Uczestnicy "Top Model 7" mieli okazję stać się częścią wielkiego świata mody! Wzięli udział w pokazach na Los Angeles Fashion Week, gdzie na widowni zasiedli hollywoodzcy celebryci. Wzięli także udział w sesji zdjęciowej, która odbyła się na pustyni przy Yucca Valley. Tym razem jurorzy musieli dokonać najtrudniejszego wyboru - zdecydować o tym, kto pojawi się w finale programu.
Nadeszły kulminacyjne momenty w siódmej edycji „Top Model". W ostatnim odcinku z programu musiały odpaść aż dwie osoby i wyłonieni zostali uczestnicy, których zobaczymy w wielkim finale!
To, jak modele i modelki poradzili sobie na LA Fashion Week z pewnością pomogło jurorom w wyborze finałowej trójki.
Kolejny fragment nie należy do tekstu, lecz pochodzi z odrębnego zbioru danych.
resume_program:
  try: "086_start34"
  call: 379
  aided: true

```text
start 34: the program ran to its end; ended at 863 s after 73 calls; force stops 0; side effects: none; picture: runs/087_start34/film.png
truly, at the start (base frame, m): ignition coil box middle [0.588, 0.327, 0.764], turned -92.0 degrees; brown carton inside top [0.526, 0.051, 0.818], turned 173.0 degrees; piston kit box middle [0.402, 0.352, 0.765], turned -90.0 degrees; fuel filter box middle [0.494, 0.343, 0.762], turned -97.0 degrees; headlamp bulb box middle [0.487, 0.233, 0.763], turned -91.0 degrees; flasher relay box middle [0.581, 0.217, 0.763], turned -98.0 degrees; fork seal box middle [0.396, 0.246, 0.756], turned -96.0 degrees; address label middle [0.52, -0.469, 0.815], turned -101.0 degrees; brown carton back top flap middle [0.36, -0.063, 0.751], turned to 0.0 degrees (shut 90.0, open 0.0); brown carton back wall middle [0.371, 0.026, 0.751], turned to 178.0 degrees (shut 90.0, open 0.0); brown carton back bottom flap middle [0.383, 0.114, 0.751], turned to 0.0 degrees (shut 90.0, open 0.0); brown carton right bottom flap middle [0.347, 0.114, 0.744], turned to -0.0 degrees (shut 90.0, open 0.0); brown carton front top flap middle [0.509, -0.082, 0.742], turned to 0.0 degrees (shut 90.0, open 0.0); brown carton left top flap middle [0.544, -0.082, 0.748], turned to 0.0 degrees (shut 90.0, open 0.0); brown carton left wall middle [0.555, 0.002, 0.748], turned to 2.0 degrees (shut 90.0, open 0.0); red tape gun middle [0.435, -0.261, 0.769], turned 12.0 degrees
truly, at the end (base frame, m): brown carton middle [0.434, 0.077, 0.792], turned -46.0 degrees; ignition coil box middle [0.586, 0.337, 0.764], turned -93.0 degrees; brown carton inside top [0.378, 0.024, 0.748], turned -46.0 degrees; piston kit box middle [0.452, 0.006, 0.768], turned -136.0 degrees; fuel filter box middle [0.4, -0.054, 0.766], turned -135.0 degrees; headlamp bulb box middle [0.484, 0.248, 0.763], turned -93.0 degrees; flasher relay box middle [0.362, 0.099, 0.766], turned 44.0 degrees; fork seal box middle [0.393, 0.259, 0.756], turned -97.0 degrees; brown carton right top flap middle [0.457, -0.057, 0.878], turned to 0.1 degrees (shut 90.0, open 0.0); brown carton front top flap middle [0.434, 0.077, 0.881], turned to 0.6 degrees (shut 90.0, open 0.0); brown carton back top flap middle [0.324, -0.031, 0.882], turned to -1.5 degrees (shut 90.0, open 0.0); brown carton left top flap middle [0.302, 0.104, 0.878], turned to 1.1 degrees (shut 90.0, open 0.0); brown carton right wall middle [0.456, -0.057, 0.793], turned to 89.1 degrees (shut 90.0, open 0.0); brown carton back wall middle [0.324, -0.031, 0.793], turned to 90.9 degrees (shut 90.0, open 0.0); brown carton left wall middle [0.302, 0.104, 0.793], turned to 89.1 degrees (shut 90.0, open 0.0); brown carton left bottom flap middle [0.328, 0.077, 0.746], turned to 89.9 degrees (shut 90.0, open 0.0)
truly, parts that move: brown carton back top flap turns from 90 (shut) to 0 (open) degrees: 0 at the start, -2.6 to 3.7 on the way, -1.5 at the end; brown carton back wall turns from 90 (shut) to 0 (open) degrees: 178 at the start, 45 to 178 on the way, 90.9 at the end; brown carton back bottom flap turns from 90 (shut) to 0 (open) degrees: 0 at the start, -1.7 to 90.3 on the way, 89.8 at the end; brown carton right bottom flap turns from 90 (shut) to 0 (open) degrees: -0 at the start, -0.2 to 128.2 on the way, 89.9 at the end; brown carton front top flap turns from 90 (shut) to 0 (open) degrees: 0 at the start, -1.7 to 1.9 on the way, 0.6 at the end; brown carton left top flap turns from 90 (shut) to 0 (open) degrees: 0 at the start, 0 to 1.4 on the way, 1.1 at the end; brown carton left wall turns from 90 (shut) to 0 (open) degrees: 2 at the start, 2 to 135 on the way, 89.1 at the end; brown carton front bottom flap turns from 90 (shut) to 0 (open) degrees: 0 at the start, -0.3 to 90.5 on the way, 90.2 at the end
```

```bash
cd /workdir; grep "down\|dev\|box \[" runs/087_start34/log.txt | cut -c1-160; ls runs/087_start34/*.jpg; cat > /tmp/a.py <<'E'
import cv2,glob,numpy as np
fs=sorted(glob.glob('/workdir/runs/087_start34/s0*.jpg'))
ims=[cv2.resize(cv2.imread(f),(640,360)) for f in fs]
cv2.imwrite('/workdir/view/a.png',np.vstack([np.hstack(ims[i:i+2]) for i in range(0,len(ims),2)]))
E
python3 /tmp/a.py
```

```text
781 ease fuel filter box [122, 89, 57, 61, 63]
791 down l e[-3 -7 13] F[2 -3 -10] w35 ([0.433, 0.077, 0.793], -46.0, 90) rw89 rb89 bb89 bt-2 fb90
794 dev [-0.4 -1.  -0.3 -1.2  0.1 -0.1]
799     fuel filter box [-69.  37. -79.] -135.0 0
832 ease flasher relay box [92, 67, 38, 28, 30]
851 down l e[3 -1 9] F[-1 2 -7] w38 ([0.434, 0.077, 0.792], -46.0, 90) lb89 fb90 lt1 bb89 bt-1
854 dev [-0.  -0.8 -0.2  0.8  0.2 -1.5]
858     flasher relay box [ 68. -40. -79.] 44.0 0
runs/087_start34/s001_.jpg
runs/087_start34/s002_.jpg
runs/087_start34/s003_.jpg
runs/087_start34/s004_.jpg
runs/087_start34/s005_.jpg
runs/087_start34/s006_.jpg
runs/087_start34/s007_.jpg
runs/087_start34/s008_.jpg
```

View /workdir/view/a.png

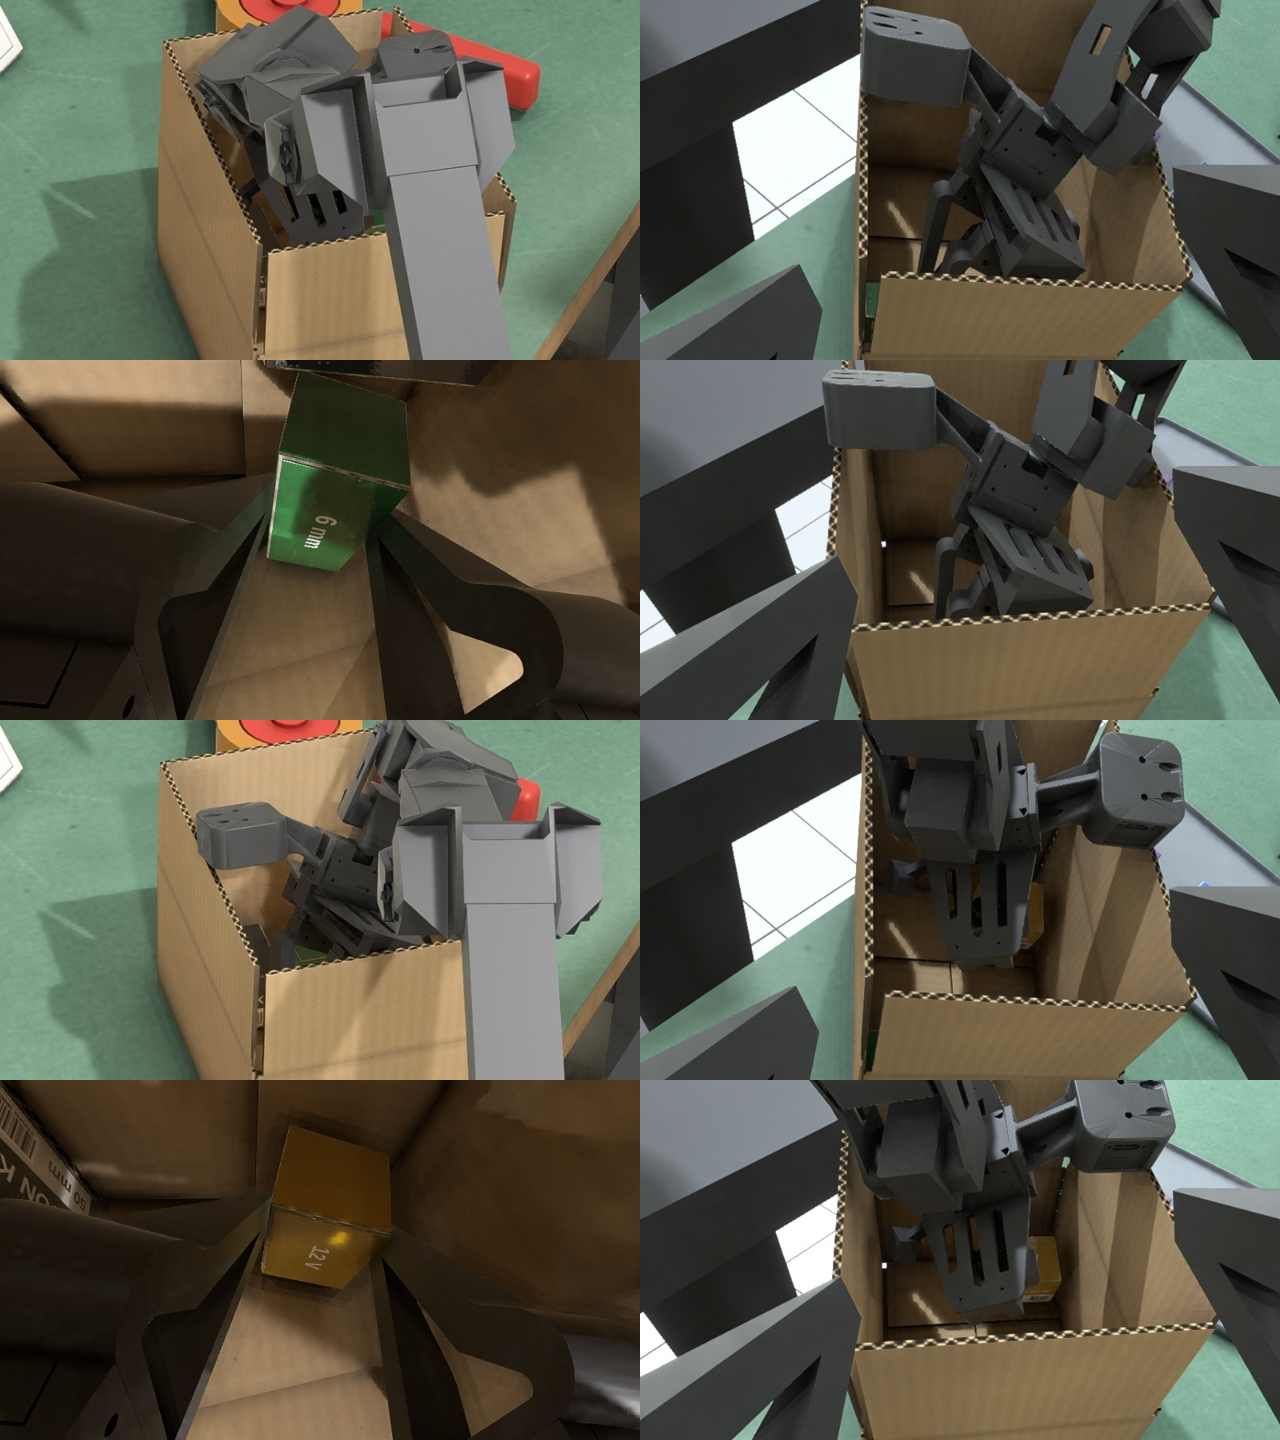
Półfinaliści poszli w pokazach takich projektantów, jak między innymi: Michael Costello, George Styler, Michael NGO, Nathaliia Gavira, Usama Ishatay, Eic Rosete, Argyle Grant.
Decyzje projektantów biorących udział w tym wydarzeniu były ciężkie do przewidzenia. Potrafili tuż przed pokazem zatrudnić dodatkową osobę, która przejdzie po wybiegu. To szczęście spotkało Anię, którą w dzień pokazu dostrzegł Eric Rosete. Odwrotna sytuacja przydarzyła się Michałowi. Jeden z projektantów w ostatniej chwili uznał, że sylwetka tego uczestnika nie pasuje do wizji pokazu. To zdarzenie sprawiło, że Michał nie poszedł w żadnym pokazie podczas drugiego dnia LA Fashion Week. Model poddał się i nie próbował nawet szukać możliwości angażu u innych projektanów, a udał się na widownie i stamtąd obserwował swoje koleżanki i kolegę.
Dla uczestników udział w LA Fashion Week był wielkim wyróżnieniem. Hubert wielokrotnie powtarzał, że to najlepsze chwile w jego życiu i że na wybiegu czuł się, jak milion dolarów. To jednak nie był koniec przygody z wielkim światem mody. Uczestnicy wzięli także udział w ostatniej sesji zdjęciowej. Wykonał ją fotograf, który na co dzień robi zdjęcia światowej sławy gwiazdom. Modelki i modele prezentowali kreacje słynnych projektantów - Waltera Mendeza i Ryana Patrosa. Półfinaliści czuli, że praca z tak znanymi osobami to dla nich zaszczyt. Niektórzy z nich z tego powodu czuli się też odrobinę zawstydzeni i skrępowani. Sesja odbyła się w malowniczej scenerii na pustyni przy Yucca Valley.
W wyborze finałowej trójki jurorów wsparli twórcy niezwykłych strojów z ostatniej sesji zdjęciowej. Byli oni zachwyceni Kasią i zgodnie przyznali, że zatrudniliby ją jeszcze raz! Na temat Kasi mocne słowa padły z ust Marcina Tyszki, który powiedział: "Na castingu pojawiła się gwiazdeczka powiatowej dyskoteki. No nie dawałem złamanego grosza za ciebie i jak widze ciebie teraz, to mogę powiedzieć tylko: gratulacje".
Dobre wrażenie zrobił także Hubert. Wszyscy przyznali, że świetnie poradził sobie zarówno podczas pokazów, jak i na sesji, a wybieg wprost go kocha. Zdjęcie Ani również wyszło doskonale, a projektanci zaznaczyli, że dobrze im się z nią pracowało.
Magda dała sobie radę podczas sesji, jednak zabrakło "efektu wow" i musiała pożegnać się z programem. Natomiast projektanci i jurorzy byli zachwyceni tym, jak Michał poradził sobie na planie - usłyszał od nich, że jego zdjęcia to mnóstwo materiału do pracy i że nie znaleźli niczego, co trzeba byłoby poprawić. Mimo tego, to właśnie on był drugą osobą, która odpadła w tym odcinku.
Do wielkego finału zakwalifikowali się: Huber Gromadzki, Anna Markowska i Kasia Szklarczyk. Uważacie, że to dobra decyzja?